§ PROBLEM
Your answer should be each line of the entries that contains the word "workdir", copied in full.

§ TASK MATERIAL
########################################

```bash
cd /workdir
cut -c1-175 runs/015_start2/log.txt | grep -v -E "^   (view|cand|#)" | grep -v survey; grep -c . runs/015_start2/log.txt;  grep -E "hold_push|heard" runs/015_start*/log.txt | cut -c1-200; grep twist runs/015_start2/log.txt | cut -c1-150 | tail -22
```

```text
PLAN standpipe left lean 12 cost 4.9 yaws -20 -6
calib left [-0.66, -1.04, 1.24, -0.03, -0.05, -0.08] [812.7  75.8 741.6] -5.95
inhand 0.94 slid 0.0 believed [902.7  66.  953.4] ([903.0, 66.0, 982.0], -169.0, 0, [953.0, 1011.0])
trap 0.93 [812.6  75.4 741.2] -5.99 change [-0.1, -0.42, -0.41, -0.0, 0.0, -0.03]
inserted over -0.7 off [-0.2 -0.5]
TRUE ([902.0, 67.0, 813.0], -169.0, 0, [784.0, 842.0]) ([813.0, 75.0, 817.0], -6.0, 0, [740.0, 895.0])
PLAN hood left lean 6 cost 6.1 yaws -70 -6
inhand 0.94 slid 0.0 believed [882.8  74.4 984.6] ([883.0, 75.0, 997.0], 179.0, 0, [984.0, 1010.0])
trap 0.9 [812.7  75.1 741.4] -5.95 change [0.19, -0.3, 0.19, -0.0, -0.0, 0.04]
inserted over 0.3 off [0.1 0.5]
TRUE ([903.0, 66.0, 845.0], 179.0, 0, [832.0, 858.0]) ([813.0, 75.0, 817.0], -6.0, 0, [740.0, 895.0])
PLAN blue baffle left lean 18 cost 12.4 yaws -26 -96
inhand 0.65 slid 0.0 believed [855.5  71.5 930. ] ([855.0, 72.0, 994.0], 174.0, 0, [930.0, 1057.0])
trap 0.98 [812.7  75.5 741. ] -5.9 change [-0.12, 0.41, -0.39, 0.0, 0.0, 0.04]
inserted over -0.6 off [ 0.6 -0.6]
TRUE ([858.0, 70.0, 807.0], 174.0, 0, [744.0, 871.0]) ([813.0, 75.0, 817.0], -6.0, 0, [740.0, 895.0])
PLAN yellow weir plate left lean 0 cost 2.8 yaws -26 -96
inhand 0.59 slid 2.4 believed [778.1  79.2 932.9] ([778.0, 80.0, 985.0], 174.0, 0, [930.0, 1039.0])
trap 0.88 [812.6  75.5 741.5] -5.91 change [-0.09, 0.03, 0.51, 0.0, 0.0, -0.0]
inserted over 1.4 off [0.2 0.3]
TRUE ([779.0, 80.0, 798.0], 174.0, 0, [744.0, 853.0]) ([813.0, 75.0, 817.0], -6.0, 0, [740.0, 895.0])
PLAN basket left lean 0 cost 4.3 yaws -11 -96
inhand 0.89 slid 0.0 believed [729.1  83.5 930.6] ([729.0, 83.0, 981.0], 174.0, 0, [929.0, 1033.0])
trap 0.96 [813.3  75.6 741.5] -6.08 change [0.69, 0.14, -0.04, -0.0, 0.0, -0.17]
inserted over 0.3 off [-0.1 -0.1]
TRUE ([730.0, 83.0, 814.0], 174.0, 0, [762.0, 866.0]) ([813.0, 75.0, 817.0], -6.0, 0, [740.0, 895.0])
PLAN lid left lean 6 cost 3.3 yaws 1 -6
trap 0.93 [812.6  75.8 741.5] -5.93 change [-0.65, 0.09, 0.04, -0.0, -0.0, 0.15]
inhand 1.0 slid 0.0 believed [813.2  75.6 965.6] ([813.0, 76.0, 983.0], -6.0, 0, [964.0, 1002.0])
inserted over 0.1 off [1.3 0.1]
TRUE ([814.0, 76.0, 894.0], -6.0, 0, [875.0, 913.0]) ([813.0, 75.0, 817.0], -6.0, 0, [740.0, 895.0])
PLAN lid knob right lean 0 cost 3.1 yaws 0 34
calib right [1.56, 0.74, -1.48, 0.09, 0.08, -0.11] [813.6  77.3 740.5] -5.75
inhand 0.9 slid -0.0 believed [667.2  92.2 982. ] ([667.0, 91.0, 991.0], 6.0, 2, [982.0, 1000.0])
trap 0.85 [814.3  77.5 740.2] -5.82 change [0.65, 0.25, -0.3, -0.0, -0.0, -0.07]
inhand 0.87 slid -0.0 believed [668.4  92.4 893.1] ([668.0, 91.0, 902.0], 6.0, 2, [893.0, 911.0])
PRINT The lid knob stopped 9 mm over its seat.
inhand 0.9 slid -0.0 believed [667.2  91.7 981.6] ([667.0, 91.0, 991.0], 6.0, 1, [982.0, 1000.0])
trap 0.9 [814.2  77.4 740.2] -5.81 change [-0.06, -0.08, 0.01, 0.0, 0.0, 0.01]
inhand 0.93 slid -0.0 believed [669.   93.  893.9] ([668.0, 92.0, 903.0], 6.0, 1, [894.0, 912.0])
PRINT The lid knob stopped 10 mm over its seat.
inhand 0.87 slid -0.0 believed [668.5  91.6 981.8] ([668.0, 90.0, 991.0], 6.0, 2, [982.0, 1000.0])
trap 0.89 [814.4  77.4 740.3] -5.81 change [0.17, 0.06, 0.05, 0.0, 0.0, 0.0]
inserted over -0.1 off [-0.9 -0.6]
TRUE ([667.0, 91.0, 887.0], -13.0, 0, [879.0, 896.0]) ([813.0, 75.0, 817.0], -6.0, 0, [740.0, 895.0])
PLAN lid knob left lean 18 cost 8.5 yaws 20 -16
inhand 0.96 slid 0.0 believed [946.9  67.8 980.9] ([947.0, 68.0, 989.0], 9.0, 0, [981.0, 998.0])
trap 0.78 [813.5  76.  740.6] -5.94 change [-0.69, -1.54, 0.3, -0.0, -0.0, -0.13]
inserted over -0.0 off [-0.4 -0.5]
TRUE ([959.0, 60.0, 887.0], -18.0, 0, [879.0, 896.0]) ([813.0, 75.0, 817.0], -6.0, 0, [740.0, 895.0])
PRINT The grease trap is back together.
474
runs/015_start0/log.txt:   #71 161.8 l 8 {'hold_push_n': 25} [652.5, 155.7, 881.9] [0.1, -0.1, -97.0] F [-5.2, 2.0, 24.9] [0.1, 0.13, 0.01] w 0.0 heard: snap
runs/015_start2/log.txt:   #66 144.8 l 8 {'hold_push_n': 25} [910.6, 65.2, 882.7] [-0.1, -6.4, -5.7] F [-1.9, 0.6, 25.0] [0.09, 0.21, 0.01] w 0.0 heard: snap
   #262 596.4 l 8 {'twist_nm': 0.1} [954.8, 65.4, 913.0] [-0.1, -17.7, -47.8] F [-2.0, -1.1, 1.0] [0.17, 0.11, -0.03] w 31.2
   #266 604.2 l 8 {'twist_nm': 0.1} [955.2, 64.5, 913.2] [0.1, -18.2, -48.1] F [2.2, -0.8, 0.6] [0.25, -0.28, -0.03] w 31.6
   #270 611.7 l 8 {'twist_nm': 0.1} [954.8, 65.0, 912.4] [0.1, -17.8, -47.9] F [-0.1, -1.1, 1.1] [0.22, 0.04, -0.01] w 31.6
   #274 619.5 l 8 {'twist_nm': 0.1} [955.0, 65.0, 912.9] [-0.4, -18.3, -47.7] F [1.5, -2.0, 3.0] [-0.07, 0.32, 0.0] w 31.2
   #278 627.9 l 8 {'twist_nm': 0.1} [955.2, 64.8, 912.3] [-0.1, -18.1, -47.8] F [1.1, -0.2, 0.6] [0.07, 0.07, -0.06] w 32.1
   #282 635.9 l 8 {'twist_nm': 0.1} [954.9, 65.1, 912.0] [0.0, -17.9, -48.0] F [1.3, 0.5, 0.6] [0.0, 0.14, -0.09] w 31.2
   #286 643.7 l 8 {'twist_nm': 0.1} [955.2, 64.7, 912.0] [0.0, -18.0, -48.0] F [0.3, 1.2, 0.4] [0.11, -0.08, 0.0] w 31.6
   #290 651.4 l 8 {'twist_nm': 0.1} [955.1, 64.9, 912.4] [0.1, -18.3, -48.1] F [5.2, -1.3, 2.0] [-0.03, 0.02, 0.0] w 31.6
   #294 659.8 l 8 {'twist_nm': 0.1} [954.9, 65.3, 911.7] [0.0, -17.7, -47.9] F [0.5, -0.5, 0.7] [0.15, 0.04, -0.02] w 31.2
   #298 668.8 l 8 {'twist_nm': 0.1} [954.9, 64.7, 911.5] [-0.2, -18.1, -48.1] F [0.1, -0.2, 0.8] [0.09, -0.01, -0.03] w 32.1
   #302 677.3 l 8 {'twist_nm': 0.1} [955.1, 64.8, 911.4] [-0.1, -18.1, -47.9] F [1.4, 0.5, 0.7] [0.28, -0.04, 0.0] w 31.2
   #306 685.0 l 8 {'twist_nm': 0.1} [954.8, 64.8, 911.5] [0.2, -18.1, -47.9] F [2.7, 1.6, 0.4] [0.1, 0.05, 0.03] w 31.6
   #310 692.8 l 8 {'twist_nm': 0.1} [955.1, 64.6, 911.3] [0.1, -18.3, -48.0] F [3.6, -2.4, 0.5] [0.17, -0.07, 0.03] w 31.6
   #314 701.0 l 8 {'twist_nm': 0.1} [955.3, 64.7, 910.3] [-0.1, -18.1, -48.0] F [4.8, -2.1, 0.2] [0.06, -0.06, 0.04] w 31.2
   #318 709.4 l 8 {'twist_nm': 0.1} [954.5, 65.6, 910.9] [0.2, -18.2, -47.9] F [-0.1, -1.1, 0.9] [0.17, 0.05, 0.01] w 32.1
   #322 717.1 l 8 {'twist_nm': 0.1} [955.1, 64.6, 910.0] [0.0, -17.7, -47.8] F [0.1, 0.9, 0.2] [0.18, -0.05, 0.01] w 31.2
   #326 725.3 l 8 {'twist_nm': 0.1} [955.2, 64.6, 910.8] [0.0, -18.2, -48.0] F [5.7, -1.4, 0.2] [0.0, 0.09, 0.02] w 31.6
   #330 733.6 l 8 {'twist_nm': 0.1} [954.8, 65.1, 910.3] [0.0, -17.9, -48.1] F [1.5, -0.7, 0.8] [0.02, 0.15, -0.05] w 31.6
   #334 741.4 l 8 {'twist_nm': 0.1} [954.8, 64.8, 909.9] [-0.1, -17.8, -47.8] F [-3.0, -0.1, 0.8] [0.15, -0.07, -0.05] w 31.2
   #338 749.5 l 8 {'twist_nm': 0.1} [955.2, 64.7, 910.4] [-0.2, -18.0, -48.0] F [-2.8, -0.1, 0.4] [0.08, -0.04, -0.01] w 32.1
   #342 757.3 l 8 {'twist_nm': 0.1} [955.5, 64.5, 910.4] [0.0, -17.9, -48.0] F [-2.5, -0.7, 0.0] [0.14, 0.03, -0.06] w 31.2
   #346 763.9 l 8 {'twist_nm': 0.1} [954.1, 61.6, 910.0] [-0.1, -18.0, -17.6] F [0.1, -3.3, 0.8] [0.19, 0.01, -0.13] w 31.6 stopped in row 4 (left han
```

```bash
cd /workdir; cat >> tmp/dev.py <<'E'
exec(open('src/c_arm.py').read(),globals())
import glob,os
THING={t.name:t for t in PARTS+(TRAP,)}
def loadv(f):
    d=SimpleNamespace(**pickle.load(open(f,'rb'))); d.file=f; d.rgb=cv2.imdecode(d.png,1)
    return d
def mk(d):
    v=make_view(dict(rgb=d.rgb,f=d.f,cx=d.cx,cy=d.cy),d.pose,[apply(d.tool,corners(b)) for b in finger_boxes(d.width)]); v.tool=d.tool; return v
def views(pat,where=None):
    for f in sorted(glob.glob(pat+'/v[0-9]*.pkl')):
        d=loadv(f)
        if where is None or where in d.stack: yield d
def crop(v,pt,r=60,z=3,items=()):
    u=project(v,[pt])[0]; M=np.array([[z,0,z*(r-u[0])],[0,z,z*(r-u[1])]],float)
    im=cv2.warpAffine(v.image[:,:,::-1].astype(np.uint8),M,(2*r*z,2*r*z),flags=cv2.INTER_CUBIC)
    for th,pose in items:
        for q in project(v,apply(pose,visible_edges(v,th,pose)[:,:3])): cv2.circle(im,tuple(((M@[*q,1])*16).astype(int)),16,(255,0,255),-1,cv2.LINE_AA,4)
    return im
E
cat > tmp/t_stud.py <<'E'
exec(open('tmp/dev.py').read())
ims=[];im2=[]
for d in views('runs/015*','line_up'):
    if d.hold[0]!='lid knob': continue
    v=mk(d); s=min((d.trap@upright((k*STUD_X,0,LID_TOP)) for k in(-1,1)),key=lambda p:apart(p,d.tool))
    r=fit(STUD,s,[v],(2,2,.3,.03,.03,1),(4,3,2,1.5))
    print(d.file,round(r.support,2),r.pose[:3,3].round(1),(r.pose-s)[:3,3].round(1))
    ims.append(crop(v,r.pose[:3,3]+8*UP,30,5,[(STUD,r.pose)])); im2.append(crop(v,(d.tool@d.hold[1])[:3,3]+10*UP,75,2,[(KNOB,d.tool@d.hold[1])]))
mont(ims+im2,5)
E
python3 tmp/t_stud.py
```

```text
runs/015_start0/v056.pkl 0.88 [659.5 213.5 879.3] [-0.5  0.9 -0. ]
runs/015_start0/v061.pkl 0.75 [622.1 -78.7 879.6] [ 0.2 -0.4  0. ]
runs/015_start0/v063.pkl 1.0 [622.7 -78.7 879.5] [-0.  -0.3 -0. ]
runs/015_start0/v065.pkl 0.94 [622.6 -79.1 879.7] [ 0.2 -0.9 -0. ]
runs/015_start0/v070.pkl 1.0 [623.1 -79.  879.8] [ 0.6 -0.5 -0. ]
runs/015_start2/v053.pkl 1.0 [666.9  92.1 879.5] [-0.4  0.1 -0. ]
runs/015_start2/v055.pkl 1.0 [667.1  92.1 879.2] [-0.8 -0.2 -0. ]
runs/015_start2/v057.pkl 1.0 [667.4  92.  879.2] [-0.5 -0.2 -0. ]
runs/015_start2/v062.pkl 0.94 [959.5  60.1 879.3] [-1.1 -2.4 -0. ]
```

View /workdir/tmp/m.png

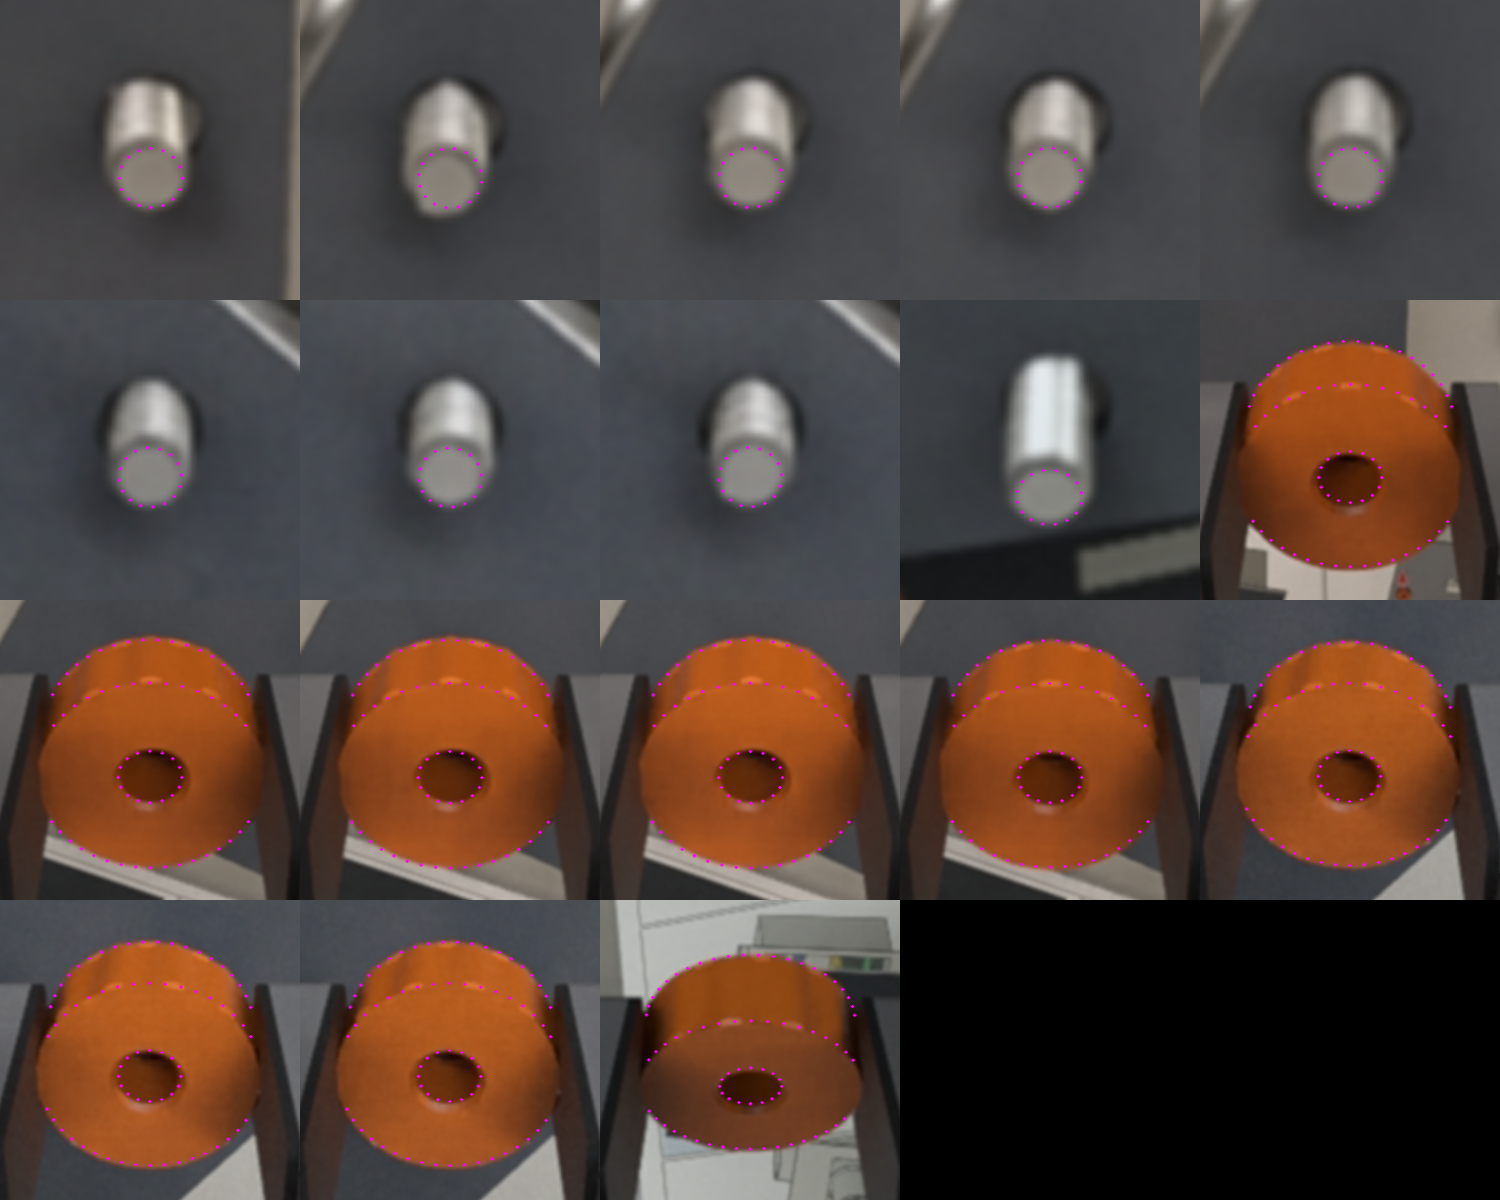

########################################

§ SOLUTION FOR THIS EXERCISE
cd /workdir
cd /workdir; cat >> tmp/dev.py <<'E'
View /workdir/tmp/m.png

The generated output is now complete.